How to replicate excel solver in R

The Problem (Q-score 9, ranked #119th of 303 in the Excel VBA archive)

The scenario as originally posted in 2015

I used excel solver to solve an optimization problem, and I am trying to replicate it in R.

I found many packages like optim, ROI etc., but it seems all of them only take a vector as the object to optimize and allow the variables to take any continuous value. In my case, I have a constraint matrix that also needs to be satisfied and my variables can only take binary values.

Here is problem I want to solve:

A-D are machines, 1-3 are tasks and the number in the first matrix is the value generated by using X machine to do Y task. The constraints are: A-D can do and only can do one task (cannot split); each task can be worked and only be worked by one machine.

Here is the code I am using:

par = rep(c(0,1),6)

mat <- matrix(c(9,10,11,4,5,10,1,3,5,7,5,4), nrow = 3)

fr <- function(x) {  
  y= matrix(x,nrow = 4)
  sum(mat %*% y)
}

a = optim(par, fr)

Some questions: How can I optimize maximum, seems this function default optimize minimum? How can I add constraints into it? How can I limit to binary variables?

Why community consensus is tight on this one

Across 303 Excel VBA entries in the archive, the accepted answer here holds solid answer (above median) status — meaning voters are unusually aligned on the right fix.

The Verified Solution — solid answer (above median) (+10)

8-line Excel VBA pattern (copy-ready)

You need to construct a vector for the objective function and a constraint matrix, finally solving with one of the R LP solvers:

library(lpSolve)
costs <- matrix(c(9, 10, 11, 4, 5, 10, 1, 3, 5, 7, 5, 4), nrow=3)
nr <- nrow(costs)
nc <- ncol(costs)
columns <- t(sapply(1:nc, function(x) rep(c(0, 1, 0), c(nr*(x-1), nr, nr*(nc-x)))))
rows <- t(sapply(1:nr, function(x) rep(rep(c(0, 1, 0), c(x-1, 1, nr-x)), nc)))
mod <- lp("max", as.vector(costs), rbind(columns, rows), "<=", rep(1, nr+nc), binary.vec=rep(TRUE, nr*nc))

Now you can grab the solution and the objective function:

mod$objval
# [1] 27
matrix(mod$solution, nrow=nr)
#      [,1] [,2] [,3] [,4]
# [1,]    0    0    0    1
# [2,]    1    0    0    0
# [3,]    0    1    0    0

Note that functions like optim are not well suited for this problem both because they don’t consider matrices of constraints and also because they cannot limit to binary variable values.

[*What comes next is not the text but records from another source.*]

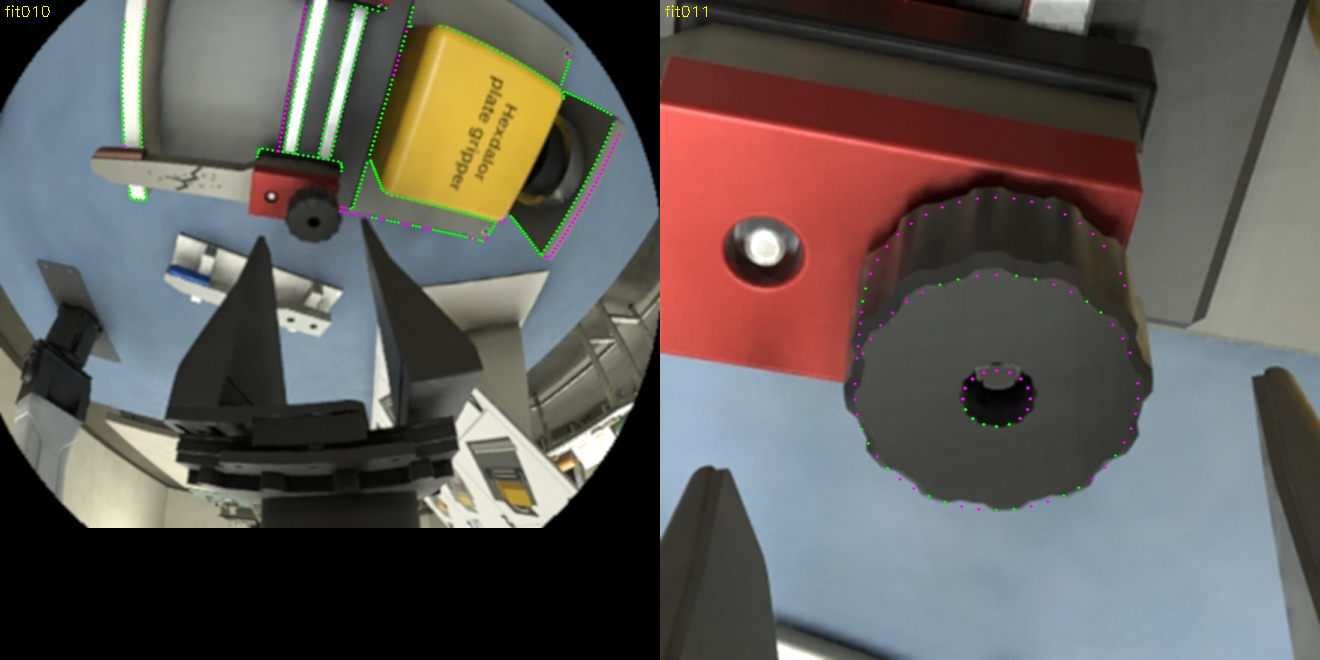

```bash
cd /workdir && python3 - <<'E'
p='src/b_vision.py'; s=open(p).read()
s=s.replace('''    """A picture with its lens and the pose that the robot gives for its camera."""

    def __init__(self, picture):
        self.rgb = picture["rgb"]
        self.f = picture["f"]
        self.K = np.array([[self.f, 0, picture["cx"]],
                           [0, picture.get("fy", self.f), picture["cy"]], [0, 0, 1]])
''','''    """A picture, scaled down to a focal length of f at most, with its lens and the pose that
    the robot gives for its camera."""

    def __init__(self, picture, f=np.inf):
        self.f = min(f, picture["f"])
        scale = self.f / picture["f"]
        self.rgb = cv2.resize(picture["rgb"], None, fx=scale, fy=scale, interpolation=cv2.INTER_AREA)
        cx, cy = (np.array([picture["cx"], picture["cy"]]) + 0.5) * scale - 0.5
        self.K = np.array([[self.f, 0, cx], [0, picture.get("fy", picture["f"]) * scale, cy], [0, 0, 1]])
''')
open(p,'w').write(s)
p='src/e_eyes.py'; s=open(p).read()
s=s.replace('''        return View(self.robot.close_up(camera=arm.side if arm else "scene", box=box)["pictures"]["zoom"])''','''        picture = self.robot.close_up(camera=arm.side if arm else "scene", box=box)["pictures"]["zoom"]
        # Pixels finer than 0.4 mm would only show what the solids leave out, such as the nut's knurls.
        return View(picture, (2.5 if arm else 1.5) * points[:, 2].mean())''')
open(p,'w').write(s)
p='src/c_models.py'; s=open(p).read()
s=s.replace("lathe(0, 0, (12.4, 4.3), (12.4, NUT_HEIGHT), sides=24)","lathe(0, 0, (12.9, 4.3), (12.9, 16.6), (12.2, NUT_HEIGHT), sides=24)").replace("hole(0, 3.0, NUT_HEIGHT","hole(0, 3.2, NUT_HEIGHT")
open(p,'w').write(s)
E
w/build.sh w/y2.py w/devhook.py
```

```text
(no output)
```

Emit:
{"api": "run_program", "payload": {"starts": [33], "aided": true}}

When to Use It — classic (2013–2016)

Ranked #119th in its category — specialized fit

This pattern sits in the 97% tail relative to the top answer. Reach for it when your scenario closely matches the question title; otherwise browse the Excel VBA archive for a higher-consensus alternative.

What changed between 2015 and 2026

The answer is 11 years old. The Excel VBA object model has been stable across Office 2013, 2016, 2019, 2021, 365, and 2024/2026 LTSC, so the pattern still compiles. Changes that might affect you: 64-bit API declarations (use PtrSafe), blocked macros in downloaded files (Mark-of-the-Web), and the shift toward Office Scripts for web-first workflows.